As impatient as I can be I’m looking forward to slowing down the season a bit this year.  I’m sensing I need a fresh infusion of anticipation. 

I’m one of those people who doesn’t jump up and down gleefully during this season. Don’t get me wrong.  I’m not a scrooge (entirely).  It’s just that the hustle and bustle combined with holiday expectation takes its toll on me.  Couple all that with the disjointedness that a divorce causes on a family and it’s a recipe for some unsettledness.

And so I have to work on this Christmas thing.  And thus I’m a bit thankful for a church that believes in entering into an Advent kind of experience.  My soul needs a fresh movement of the rediscovery of the season.

Today I read Psalm 40: 1-3 from The Message.

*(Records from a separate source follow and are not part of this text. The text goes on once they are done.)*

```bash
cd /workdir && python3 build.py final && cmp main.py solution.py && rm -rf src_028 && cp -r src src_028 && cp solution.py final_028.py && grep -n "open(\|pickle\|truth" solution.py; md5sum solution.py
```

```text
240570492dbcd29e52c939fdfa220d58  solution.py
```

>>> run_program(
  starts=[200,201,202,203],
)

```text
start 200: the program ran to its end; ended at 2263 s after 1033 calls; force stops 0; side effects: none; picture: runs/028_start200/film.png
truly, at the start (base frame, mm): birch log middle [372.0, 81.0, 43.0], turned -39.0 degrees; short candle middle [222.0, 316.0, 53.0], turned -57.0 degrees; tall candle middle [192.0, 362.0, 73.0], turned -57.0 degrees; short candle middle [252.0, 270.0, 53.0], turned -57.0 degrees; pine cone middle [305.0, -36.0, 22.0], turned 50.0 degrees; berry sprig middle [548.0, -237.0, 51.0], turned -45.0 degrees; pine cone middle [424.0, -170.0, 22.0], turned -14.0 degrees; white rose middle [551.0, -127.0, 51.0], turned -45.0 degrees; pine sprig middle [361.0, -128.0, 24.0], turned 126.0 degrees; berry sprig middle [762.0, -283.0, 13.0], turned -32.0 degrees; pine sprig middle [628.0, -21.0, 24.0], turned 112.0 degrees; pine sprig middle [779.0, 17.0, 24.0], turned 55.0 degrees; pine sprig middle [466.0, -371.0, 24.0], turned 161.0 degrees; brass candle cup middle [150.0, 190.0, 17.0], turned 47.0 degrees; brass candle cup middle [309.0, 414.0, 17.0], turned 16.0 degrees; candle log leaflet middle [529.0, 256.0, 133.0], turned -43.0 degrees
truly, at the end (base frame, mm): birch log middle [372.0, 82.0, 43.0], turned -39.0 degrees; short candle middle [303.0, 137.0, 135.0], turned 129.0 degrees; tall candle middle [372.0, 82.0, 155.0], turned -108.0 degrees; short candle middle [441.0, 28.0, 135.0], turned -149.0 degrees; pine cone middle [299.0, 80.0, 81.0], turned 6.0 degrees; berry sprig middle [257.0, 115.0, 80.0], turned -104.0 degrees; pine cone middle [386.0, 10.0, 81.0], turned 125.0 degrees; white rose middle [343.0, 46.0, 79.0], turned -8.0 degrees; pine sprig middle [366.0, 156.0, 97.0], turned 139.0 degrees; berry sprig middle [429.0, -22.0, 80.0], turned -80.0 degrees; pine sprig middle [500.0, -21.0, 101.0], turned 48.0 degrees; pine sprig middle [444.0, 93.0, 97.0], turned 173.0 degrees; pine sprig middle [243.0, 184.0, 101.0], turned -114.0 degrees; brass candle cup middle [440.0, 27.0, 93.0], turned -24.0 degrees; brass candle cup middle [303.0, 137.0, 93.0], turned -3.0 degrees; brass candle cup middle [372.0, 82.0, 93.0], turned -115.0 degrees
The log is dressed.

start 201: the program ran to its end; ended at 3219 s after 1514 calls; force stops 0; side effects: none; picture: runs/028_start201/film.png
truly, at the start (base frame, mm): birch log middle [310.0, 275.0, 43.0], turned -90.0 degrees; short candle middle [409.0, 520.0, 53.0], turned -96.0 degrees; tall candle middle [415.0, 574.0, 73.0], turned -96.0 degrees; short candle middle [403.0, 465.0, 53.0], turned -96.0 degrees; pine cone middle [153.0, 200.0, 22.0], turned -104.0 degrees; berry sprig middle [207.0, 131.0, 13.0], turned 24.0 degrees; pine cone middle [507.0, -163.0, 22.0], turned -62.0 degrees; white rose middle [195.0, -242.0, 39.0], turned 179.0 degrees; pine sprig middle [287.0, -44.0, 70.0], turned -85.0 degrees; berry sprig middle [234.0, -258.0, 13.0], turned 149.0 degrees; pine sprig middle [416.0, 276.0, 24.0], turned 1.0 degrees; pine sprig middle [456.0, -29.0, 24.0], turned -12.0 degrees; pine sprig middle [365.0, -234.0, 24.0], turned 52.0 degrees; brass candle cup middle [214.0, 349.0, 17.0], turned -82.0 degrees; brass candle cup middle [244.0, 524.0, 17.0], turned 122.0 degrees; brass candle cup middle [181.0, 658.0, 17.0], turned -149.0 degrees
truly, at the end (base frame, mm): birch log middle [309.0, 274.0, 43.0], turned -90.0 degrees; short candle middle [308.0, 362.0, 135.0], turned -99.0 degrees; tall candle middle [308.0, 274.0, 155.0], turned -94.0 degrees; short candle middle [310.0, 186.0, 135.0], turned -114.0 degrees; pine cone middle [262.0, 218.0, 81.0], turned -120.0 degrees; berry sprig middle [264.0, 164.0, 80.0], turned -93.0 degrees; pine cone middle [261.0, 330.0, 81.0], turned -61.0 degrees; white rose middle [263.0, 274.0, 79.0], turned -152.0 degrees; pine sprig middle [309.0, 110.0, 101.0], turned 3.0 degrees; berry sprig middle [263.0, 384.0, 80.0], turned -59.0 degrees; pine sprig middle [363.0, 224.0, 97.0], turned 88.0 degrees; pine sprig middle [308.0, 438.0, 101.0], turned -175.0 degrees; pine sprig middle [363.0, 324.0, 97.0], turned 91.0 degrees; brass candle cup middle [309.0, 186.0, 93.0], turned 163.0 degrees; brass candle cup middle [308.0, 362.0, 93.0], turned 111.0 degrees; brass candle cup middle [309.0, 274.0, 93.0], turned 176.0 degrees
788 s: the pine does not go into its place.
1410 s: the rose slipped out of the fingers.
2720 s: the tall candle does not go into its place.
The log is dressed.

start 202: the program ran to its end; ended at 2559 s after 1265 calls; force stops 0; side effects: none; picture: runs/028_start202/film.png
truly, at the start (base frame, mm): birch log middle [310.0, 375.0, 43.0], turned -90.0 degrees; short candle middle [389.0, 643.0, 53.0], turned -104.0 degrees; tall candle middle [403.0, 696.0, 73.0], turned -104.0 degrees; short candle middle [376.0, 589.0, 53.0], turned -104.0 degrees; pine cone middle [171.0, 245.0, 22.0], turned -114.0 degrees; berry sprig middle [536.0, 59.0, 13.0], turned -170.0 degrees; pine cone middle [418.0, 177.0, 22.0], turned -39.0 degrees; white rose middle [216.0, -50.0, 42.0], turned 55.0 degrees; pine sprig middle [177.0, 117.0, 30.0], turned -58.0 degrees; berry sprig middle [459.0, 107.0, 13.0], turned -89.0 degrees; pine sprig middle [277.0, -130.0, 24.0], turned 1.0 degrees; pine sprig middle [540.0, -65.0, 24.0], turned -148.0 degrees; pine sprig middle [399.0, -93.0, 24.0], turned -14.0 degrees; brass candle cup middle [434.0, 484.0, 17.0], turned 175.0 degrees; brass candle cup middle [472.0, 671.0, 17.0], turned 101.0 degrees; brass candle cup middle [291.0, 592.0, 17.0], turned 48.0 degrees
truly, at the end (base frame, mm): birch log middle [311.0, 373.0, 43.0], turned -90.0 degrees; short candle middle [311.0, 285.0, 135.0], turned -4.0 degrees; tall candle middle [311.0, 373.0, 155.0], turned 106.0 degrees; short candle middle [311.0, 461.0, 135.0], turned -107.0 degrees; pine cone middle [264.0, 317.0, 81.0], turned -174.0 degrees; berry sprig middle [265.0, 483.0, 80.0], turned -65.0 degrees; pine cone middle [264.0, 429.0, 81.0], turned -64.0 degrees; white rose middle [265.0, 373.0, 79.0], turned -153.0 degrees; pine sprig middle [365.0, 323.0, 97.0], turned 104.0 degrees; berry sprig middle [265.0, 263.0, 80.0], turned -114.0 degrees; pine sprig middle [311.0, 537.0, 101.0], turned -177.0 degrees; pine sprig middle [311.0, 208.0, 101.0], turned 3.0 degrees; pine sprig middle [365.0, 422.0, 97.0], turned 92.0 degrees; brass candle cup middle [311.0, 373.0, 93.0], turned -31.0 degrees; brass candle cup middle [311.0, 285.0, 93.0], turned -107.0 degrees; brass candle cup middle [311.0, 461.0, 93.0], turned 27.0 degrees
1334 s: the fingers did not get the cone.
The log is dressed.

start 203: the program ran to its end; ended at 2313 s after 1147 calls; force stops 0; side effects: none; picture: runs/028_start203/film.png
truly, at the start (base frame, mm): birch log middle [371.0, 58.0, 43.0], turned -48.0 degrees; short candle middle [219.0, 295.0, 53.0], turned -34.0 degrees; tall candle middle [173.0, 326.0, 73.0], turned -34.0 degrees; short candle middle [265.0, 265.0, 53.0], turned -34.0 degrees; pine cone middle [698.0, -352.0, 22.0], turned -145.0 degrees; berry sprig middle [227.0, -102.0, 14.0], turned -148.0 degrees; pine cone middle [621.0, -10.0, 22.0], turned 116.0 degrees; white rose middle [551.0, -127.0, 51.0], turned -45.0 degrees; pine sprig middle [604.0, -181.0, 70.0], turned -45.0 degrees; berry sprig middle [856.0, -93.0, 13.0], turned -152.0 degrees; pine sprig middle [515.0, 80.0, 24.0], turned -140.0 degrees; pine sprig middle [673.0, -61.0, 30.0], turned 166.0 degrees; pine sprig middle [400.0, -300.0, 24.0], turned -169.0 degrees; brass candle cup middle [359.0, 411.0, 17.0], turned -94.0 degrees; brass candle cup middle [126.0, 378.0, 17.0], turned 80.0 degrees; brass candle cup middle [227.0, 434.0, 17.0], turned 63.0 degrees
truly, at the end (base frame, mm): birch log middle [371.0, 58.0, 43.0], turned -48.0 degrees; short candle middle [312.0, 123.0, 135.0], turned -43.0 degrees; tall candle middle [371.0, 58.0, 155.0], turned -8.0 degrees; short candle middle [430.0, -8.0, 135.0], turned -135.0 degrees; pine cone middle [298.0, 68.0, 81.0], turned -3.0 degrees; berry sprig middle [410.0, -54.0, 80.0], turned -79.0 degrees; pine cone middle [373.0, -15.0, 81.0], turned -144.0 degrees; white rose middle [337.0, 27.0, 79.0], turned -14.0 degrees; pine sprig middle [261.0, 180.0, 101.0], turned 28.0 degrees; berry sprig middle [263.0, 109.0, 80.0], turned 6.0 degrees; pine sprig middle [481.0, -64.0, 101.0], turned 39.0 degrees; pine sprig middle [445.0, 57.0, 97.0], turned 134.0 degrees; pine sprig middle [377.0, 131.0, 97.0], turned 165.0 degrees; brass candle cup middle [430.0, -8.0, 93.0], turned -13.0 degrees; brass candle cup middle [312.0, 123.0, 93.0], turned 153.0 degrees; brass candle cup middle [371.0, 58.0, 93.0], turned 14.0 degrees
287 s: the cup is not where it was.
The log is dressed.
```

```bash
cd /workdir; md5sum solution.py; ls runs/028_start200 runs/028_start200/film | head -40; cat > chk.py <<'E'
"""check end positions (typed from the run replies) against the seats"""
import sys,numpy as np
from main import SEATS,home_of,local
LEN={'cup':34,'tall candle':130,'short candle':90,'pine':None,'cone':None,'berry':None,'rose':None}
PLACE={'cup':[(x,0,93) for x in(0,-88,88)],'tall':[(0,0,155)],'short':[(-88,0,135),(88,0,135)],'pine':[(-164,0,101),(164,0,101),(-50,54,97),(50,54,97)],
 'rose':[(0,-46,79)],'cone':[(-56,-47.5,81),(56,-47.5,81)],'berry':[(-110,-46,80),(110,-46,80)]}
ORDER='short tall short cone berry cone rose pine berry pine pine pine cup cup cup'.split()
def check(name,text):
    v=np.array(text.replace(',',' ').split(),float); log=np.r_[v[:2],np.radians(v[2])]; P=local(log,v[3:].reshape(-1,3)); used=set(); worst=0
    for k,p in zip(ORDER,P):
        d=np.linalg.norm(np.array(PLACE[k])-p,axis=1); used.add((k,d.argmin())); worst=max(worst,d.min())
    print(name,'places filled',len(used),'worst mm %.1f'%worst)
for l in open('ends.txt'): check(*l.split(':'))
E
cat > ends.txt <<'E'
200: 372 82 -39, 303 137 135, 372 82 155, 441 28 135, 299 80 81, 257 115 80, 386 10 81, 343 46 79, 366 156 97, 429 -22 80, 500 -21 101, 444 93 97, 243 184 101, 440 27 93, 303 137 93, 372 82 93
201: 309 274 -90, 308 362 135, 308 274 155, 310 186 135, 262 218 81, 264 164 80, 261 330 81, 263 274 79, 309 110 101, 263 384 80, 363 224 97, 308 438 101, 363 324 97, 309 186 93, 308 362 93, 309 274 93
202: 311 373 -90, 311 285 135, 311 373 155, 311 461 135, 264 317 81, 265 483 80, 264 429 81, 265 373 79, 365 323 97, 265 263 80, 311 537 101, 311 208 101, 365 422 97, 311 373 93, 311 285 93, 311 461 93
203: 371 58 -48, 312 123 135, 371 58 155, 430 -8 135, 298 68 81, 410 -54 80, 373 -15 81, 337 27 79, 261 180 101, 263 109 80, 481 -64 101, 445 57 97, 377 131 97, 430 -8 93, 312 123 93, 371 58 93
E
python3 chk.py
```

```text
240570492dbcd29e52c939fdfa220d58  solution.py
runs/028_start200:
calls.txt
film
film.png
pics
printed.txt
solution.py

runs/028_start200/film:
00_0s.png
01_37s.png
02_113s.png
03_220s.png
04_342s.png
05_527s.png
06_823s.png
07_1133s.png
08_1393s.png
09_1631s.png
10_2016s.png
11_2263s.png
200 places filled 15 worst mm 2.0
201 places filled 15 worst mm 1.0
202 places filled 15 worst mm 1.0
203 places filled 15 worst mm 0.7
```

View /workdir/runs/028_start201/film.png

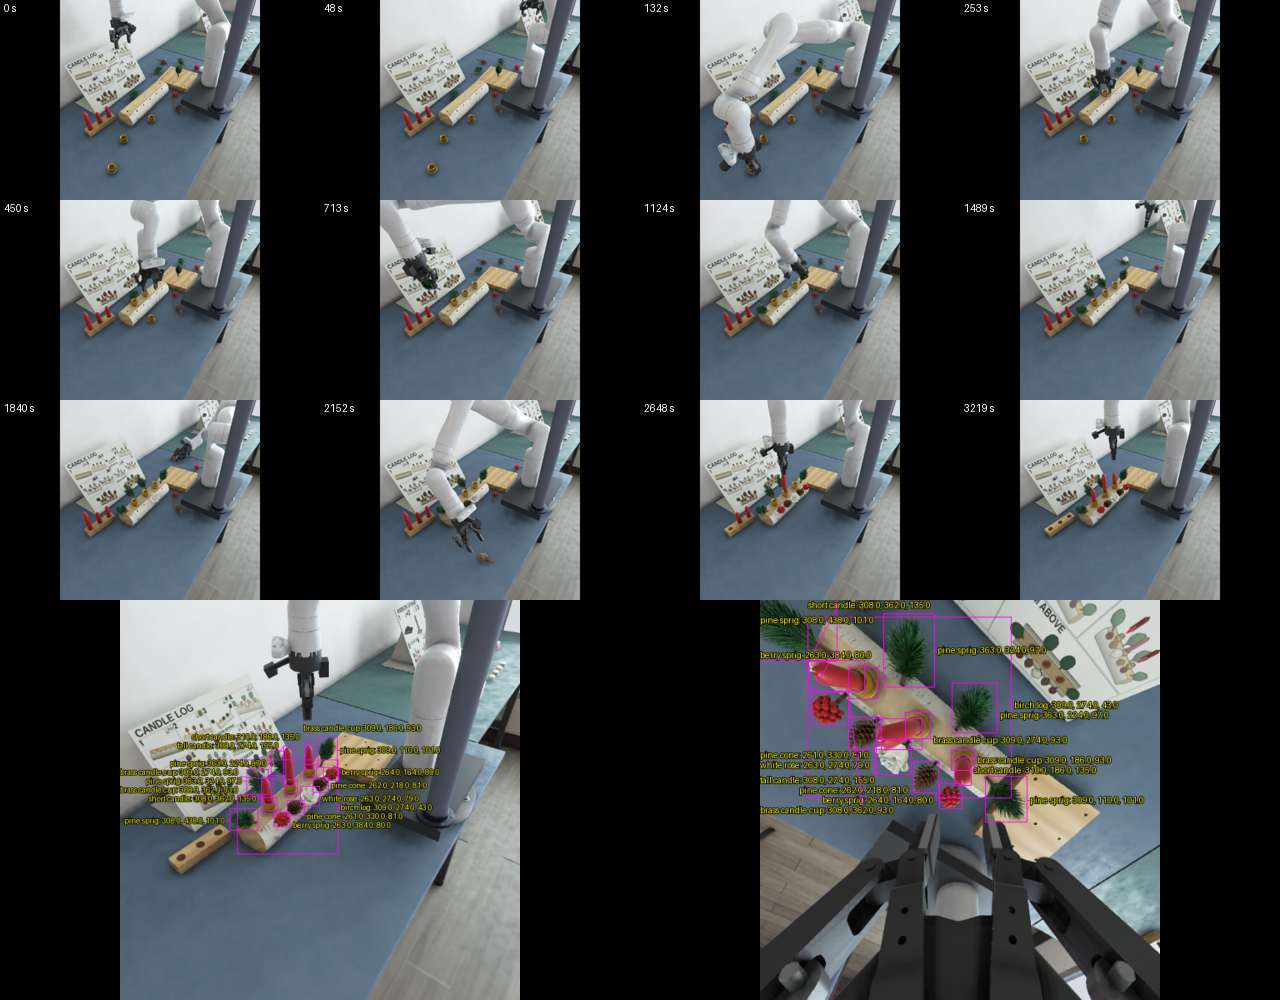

I waited and waited and waited for God. At last he looked; finally he listened. 
   He lifted me out of the ditch, 
      pulled me from deep mud. 
   He stood me up on a solid rock 
      to make sure I wouldn't slip. 
   He taught me how to sing the latest God-song, 
      a praise-song to our God. 
   More and more people are seeing this: 
      they enter the mystery, 
      abandoning themselves to God.

I’ve felt like that.  I’ve waited and waited. Felt like I was in a ditch and needing solid rock.  And God met me in unexpected ways.  I need God to meet me again.  Maybe you do too.  But the waiting is hard especially when the way out is entering into ‘mystery’ instead of certainty and when abandoning yourself to God is the very last thing on your mind.

On my journey recently I’m encountering some pretty hurt people.  The holiday season seems to bring unsettling emotion to the forefront.  A whole lot of folks I know are waiting for a God that they aren’t even sure they want to see show up.  Because when he does He’ll get an earful. They want to ‘abandon themselves to God’ but are sick and tired of the uncertainty of the mystery.

Maybe this describes you. 

Maybe Advent is just what you need.  It’s where the ‘hopes and fears of all the years’ are laid out on the table.  And maybe that’s where we all start.  We lay are cards on the table, admitting our doubts and certainties, our pain and our joy and dare God to help us make sense of it all.  Such is the way of faith.  It’s not for the faint hearted.  It’s a necessary journey into the truth of our own lives and a hope filled yearning for a God who will indeed show up and makes things ‘alright’ again.

It’s in the ‘in between time’ that we live during Advent.  Will God really show up?  And if He doesn’t what will happen? Will we embrace the ‘waiting’ for another season?  And if He does will I recognize His presence?  And if I do recognize God will I willingly abandon myself to Him?  

So we wait and wonder.  Advent.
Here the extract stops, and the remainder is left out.